After sleeping off their burns and blisters the PCs spend the next day (Mirtuk 20) running errands. Never, finally free from his side job as an adventurer, got back to the pursuit of his dream of being a dealer in bits of broken shit pulled off corpses. They met Delzoun, who told them that the Orb had some radiant magic, and that it was made in a day long ago when dwarves and elves collaborated. Upon returning they discover a great crowd has gathered around their hotel on the rumor that the unnamed heroes are staying there. No one knows what they look like though, and the crowd buzzes, creating all sorts of outlandish rumors of the 8 feet tall heroes who swallow fire and gobble maidens. Waiting for the was a summons to meet Helm Dwarf-Friend.
The Master of Sundabar appeared to be a man of great prowess and quiet confidence. He interviewed them on their adventure against the Jackals and the Banites, warning that they had now made enemies of the Zhentarim, a powerful mercenary trade syndicate, which was closely aligned with the church of Bane. By way of a reward, he handed each of the 200gp, asked them to join the parade on the following day and gave them a special bag called Blech, explaining that while his own adventuring days were over, he was sure that they’d make good use of this odd leather bag with an unhappy face crudely stitched into the side. He then asked them what their adventuring party name was.
(30 minutes of bickering later)
They decide (minus Garvenmov, who was against everything) on The Blades of Earlann, named after the ancient Elven kingdom of the High Forest. <thank>
The next day The Blades of Earlann are the toast of the town. The parade wends throughout Sundabar, and upon the approach of our heroes the crowd goes wild throwing flowers to the passing soldiers, fainting, regaling anyone who’d listen of the time that they too were mighty and did some damage to those damn humanoids, let me tell you! Why we used to have to stack’em square just to clear a spot to sleep at night, so thick were the orc bodies, they were! This one time…

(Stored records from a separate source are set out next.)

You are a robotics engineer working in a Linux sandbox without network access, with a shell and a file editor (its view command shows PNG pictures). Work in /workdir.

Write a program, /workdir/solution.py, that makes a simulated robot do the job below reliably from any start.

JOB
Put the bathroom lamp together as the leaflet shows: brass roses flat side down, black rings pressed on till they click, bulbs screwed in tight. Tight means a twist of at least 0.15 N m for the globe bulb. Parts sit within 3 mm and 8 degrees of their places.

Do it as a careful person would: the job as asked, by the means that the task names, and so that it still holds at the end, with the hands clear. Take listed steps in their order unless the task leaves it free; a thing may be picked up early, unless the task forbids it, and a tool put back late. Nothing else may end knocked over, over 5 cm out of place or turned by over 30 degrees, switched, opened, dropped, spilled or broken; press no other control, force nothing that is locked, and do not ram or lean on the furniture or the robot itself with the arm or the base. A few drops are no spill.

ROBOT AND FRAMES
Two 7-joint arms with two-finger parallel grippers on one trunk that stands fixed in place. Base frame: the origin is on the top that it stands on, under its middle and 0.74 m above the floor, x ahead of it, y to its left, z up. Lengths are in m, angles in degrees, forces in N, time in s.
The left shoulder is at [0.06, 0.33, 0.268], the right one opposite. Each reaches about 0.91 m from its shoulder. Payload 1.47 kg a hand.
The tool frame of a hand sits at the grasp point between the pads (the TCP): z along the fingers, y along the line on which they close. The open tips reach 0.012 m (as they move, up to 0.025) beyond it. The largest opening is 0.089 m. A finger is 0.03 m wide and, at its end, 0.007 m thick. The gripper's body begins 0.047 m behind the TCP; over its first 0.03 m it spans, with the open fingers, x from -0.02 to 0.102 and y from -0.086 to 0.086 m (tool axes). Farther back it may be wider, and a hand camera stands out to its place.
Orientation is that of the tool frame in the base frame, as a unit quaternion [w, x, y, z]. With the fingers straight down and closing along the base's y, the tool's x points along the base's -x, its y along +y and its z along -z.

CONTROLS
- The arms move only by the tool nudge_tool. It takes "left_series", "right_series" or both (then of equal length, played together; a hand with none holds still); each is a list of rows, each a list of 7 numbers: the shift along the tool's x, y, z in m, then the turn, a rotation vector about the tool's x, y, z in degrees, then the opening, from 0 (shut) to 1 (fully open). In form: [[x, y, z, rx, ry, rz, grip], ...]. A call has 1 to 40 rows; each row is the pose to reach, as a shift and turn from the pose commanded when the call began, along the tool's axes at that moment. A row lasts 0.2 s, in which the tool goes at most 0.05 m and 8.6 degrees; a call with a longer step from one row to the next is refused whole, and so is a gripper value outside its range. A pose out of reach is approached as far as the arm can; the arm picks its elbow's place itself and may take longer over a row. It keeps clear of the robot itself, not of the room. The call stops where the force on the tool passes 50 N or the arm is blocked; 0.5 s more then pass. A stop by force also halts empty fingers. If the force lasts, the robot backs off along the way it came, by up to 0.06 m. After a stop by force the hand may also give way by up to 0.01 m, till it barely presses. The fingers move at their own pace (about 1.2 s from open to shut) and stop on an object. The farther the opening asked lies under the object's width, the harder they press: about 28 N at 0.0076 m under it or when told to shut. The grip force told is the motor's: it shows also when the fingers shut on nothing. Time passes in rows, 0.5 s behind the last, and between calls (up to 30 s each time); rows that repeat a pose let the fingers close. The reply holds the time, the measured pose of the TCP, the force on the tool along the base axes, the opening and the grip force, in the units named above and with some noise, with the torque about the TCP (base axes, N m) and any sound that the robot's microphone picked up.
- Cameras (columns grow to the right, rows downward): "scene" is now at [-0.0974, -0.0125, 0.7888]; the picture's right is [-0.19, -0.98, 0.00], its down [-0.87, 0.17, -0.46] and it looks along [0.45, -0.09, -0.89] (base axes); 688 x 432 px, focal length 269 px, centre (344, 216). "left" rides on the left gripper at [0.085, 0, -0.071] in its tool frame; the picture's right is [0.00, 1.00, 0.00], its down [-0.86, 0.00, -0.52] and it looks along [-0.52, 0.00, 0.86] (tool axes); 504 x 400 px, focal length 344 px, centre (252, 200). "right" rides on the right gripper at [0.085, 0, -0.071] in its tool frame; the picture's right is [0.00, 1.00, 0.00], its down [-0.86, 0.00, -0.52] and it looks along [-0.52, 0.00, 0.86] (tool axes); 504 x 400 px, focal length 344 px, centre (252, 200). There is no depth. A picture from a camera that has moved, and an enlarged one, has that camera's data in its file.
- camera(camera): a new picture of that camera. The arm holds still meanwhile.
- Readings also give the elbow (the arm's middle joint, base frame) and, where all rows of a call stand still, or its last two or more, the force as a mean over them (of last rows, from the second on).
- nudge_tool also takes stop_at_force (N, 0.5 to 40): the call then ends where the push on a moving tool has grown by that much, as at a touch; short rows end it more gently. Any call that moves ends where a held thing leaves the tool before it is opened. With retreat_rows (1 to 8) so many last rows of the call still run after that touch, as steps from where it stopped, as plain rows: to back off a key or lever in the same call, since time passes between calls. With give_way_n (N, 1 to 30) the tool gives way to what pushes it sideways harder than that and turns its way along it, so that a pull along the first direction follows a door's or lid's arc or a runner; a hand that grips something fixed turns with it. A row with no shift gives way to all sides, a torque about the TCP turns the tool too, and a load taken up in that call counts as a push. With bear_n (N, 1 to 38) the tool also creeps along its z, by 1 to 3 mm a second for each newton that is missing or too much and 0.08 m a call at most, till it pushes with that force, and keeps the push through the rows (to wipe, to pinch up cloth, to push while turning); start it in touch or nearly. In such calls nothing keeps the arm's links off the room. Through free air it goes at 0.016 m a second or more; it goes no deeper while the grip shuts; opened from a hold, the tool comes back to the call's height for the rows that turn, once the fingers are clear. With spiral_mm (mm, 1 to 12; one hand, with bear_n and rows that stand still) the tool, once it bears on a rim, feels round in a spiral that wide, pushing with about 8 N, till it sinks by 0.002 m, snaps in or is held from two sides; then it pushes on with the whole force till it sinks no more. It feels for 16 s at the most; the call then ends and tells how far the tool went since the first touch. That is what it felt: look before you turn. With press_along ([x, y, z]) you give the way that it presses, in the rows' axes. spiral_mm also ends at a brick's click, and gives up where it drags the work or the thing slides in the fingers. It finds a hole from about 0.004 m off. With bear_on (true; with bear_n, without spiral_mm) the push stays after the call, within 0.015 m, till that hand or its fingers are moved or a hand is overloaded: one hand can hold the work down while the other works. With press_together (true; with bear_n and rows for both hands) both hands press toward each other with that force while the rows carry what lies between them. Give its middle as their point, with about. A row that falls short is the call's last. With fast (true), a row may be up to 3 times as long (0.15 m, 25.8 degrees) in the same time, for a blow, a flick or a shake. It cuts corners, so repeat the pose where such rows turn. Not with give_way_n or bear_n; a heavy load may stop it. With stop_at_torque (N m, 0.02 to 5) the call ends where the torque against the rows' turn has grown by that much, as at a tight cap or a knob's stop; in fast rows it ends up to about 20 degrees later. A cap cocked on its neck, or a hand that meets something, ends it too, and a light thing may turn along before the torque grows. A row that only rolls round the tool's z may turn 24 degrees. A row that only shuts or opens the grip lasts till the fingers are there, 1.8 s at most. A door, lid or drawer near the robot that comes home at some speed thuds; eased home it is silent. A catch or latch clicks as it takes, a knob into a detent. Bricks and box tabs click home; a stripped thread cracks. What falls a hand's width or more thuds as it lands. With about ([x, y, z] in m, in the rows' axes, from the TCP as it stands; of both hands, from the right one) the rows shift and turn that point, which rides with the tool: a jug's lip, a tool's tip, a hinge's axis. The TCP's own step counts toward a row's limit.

The parade fortunately passed out of earshot of that. Garvenmov held aloft his new scabby cat Vengeance (or was it Judgment? Was that the horse?) and Baelian walked with a book in his face, trying to avoid being swept away by the jubilation. When the parade finished, the stern looking soldiers gathered around to clap them on the shoulders and kegs of beer were opened, Claw made the mistake of prodding Baelian to loosen up. The moment he put the book away a big shit-eating grin spread ear to ear, and the pub they ended up in spontaneously exploded into the greatest merriment. They partied the night away.
The next day, (Mirtuk 22) the visitors came.